Le jour solennel arriva enfin. Avec ses cheveux blancs, son air grave, sa tenue correcte, son uniforme vert foncé, ses décorations brillant sur sa poitrine, ses semelles soigneusement recollées, son regard profond où se lisait la souffrance vaillamment endurée, Glièbe Ivanovitch avait si fière et si grande mine qu’il n’eût pas été déplacé non-seulement à la table du prince, mais à la table impériale : c’est ce que se disait le majordome en l’abordant respectueusement pour lui demander sous quel nom Sa Seigneurie devait être annoncée. « Mais je ne veux pas être annoncé du tout, répondit le sieur Pruss ; si vous avez une place à table pour moi, je m’y mettrai, sinon je m’en irai. » Comment ! pas de place pour lui ! Au contraire, qu’il entre ! et le majordome ouvrit la porte devant Glièbe Ivanovitch et s’effaça. Il n’est pas difficile de se figurer l’étonnement du major, sortant de son réduit obscur, à la vue de tant de luxe et de richesse. Mais ce qui le frappa le plus, ce fut la décoration de la salle : ces petits Amours tout nus qui le menaçaient de leurs flèches, ces belles nymphes voluptueuses qui riaient en secouant au-dessus de sa tête, couronnée déjà par tant de souffrances, les guirlandes de fleurs dont leurs mains étaient pleines. La modestie de Glièbe Ivanovitch en était toute troublée. Il n’osait lever les yeux ; aussi ne vit-il pas entrer le prince, mais il l’entendit s’installer à grand bruit à table avec ses invités ; une main invisible le tira par la manche pour le forcer à prendre place, et, lorsqu’il revint à la réalité, la première chose qui frappa ses yeux fut un petit pain bien doré, sur lequel étaient empreintes en relief les armoiries du prince, et qui était posé sur son assiette. Sa place était la toute dernière, juste en face du prince, assis sur un siège à haut dossier, et il semblait au sieur Pruss que le prince le regardait...

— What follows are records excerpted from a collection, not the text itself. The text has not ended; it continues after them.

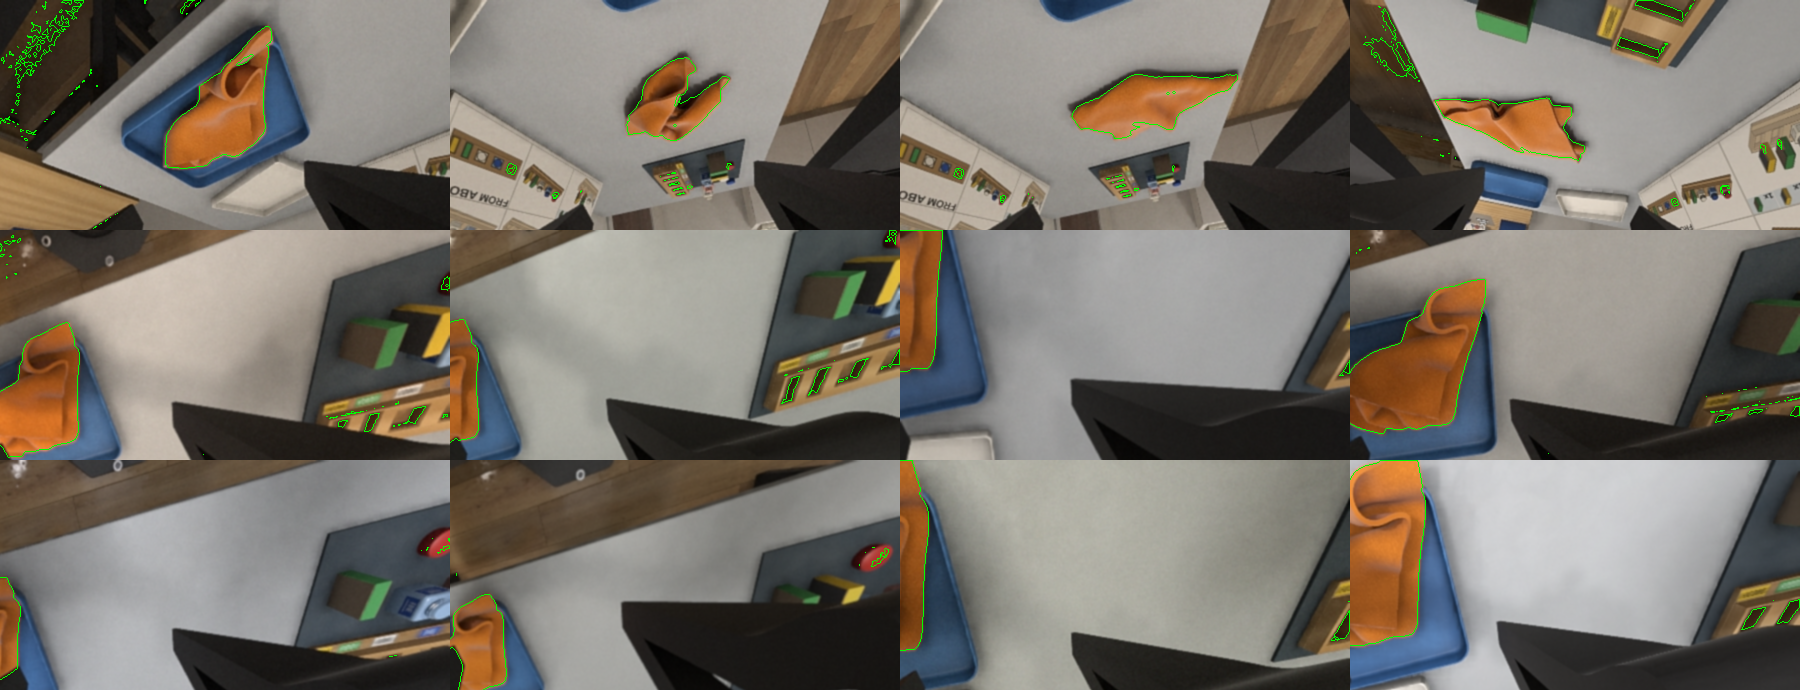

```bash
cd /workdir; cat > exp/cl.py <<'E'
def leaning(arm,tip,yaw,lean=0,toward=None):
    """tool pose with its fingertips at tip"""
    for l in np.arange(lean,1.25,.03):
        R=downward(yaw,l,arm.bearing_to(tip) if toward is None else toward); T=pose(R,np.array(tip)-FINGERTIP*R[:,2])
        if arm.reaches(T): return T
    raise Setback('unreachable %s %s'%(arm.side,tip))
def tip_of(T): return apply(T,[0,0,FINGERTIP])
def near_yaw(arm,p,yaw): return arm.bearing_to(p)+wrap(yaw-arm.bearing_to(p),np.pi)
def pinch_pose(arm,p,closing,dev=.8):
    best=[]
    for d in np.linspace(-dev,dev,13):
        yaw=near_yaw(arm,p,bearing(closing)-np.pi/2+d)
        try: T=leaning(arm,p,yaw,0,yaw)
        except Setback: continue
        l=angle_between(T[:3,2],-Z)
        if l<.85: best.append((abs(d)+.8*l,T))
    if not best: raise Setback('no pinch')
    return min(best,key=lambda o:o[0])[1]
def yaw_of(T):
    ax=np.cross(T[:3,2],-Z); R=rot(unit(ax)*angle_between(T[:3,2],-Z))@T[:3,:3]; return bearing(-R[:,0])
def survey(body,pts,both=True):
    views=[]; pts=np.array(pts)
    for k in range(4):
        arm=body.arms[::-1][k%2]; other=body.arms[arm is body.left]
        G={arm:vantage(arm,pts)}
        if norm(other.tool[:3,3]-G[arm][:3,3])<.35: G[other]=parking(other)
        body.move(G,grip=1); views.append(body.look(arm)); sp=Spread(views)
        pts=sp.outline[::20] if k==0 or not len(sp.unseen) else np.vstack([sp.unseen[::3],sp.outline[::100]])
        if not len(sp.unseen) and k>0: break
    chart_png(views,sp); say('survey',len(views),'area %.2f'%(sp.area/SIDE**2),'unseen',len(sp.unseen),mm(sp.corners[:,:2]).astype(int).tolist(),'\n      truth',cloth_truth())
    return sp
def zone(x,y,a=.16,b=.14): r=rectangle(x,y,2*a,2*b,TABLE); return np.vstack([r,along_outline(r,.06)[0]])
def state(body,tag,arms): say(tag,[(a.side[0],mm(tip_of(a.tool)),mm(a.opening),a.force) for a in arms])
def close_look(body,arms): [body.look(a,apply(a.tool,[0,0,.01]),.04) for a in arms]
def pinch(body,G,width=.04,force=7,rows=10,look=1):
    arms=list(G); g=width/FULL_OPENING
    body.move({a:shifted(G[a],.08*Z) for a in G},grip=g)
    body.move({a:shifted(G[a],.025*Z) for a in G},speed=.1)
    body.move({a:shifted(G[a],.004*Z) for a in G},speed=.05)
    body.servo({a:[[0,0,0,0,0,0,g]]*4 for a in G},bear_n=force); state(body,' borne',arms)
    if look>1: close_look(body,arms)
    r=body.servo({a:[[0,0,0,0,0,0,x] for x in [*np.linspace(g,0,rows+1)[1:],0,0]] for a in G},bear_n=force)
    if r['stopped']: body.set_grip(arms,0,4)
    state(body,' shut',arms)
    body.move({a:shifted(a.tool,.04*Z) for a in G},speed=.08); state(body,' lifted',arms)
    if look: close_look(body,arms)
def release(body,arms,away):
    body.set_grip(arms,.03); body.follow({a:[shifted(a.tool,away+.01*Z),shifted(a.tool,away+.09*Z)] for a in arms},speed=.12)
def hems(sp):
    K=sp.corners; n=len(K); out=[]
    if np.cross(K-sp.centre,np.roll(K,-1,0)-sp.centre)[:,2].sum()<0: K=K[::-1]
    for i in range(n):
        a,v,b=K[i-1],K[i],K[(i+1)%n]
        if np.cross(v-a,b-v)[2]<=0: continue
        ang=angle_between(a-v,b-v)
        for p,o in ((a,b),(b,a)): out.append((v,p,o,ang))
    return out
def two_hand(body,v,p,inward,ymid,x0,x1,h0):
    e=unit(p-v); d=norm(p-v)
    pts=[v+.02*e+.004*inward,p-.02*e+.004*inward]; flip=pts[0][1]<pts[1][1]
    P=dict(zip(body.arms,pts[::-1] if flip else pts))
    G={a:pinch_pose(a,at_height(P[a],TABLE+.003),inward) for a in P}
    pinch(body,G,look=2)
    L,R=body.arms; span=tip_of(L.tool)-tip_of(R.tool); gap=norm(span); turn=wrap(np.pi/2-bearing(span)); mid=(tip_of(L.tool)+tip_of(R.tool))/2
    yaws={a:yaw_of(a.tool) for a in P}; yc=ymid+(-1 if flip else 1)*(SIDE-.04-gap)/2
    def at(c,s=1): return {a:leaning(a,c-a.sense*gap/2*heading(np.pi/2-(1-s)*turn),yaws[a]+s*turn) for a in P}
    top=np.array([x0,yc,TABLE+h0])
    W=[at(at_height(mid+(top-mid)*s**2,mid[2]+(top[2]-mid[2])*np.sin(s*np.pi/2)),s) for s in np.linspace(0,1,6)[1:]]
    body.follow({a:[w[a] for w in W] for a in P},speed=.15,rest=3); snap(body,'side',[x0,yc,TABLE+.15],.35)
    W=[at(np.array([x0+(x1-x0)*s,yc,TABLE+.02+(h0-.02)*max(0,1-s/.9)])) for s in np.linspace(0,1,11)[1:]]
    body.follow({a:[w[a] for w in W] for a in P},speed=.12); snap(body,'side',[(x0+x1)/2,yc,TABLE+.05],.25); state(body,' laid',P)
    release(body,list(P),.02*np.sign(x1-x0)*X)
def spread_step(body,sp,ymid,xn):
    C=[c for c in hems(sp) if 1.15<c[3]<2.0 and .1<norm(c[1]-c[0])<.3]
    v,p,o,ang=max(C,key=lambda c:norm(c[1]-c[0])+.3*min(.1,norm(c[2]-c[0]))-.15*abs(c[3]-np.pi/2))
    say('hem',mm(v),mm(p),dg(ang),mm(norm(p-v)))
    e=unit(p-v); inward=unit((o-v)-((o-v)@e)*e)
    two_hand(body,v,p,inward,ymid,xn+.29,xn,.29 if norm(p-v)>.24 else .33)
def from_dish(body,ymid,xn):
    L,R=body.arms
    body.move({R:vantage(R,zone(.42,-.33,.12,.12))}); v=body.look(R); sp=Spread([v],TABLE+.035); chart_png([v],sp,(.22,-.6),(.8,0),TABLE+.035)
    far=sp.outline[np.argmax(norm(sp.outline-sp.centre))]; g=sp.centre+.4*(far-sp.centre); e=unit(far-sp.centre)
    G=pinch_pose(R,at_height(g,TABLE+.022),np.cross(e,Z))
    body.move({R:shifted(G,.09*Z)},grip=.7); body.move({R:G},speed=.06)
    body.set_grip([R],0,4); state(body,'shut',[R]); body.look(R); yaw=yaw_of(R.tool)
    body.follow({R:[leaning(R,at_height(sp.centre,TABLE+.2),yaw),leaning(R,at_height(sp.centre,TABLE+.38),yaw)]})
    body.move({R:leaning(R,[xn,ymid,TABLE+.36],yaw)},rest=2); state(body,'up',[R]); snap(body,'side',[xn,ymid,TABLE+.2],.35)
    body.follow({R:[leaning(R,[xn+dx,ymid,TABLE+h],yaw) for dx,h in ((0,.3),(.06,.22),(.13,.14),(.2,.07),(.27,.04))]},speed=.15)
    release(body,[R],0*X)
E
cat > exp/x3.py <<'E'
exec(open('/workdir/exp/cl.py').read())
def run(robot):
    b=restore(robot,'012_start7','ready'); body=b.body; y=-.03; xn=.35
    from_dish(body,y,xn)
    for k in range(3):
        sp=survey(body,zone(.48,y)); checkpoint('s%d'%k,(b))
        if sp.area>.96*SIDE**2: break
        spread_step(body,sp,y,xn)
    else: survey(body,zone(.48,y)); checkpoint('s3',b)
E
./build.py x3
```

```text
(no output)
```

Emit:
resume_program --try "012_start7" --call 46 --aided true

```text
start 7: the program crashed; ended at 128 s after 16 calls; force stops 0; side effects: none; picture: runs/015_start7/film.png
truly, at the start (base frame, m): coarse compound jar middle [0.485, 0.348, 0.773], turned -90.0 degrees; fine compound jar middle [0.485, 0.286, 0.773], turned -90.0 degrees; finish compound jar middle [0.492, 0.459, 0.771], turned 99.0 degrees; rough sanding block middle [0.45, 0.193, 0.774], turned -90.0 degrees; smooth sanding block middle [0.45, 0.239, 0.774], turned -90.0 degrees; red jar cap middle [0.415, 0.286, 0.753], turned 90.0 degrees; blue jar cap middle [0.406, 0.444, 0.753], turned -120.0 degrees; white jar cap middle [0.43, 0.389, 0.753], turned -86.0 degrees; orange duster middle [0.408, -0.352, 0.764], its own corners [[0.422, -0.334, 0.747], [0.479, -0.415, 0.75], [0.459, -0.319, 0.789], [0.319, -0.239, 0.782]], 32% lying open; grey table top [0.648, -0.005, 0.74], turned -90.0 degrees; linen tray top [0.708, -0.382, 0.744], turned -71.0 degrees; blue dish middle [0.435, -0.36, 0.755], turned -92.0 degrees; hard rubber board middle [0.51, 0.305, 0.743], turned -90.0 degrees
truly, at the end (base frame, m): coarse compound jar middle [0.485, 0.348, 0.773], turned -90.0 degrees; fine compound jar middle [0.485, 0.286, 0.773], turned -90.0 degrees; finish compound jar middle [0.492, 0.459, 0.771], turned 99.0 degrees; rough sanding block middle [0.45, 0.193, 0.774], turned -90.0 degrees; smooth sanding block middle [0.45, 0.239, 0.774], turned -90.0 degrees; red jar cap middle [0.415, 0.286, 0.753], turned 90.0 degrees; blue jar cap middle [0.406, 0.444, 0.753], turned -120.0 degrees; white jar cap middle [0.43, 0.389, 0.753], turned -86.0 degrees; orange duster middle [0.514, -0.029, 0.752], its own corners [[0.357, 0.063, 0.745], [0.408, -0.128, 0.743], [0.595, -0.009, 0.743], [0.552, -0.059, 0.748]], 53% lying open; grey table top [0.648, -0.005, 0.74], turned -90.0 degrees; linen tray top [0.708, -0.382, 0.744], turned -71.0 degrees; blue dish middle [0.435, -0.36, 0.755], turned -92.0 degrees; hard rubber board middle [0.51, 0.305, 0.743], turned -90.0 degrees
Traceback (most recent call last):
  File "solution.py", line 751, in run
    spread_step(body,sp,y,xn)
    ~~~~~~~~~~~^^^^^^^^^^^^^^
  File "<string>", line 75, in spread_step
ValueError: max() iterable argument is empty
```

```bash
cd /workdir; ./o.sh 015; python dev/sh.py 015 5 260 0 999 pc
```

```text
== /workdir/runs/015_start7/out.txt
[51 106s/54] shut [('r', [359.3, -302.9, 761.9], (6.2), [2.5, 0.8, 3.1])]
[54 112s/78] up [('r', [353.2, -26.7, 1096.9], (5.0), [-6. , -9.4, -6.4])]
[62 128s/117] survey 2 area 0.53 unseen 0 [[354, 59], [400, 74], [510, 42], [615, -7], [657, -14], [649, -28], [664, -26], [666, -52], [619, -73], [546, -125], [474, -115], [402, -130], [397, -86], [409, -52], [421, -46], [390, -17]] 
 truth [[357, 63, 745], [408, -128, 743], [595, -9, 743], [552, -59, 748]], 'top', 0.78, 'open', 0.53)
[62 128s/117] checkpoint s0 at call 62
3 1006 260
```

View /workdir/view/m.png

Ainsi commencèrent pour Glièbe Ivanovitch Sitnikeff Pruss les banquets du prince. Le petit pain l’avait rempli d’une telle admiration que le manger seul, sans le partager avec Ptaha, lui semblait un crime. Des sentiments d’une délicatesse si particulière remplissaient le cœur de ce soldat du temps d’Élisabeth, qu’il se privait des vins fins dont il aurait pu boire à discrétion à la table du prince : il se disait qu’à ce même moment son vieux serviteur, son ami, son frère, rongeait peut-être une croûte de pain noir trempée dans l’eau. Aussi le désir d’emporter le petit pain devint-il si impérieux que, ayant regardé le prince, ses hôtes, ses serviteurs, et sans plus se soucier des gamins effrontés du plafond et des belles filles rieuses, il étendit la main, attira à lui l’objet désiré, et le coula dans sa poche.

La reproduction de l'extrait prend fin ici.